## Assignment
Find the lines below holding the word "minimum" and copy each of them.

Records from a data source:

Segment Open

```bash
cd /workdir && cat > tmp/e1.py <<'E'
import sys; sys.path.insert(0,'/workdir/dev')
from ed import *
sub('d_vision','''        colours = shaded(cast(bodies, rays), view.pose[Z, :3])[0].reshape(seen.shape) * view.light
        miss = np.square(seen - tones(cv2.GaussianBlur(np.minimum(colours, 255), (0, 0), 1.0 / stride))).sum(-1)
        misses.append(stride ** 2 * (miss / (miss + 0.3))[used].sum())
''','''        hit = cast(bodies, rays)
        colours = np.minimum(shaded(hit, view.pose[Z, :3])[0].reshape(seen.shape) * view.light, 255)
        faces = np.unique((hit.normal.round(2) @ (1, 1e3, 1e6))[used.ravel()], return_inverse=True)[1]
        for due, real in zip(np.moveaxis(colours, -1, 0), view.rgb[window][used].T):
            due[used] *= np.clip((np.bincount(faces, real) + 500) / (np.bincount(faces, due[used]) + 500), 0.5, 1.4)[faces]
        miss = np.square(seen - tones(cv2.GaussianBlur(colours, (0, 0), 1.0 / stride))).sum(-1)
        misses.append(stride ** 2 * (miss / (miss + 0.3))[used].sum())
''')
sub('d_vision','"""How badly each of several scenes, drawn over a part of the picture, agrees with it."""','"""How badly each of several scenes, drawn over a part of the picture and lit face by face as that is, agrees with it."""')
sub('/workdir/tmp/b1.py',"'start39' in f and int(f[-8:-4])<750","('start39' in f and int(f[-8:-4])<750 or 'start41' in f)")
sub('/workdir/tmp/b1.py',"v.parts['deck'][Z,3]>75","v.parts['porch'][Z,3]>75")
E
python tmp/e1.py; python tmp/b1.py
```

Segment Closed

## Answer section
        miss = np.square(seen - tones(cv2.GaussianBlur(np.minimum(colours, 255), (0, 0), 1.0 / stride))).sum(-1)
        colours = np.minimum(shaded(hit, view.pose[Z, :3])[0].reshape(seen.shape) * view.light, 255)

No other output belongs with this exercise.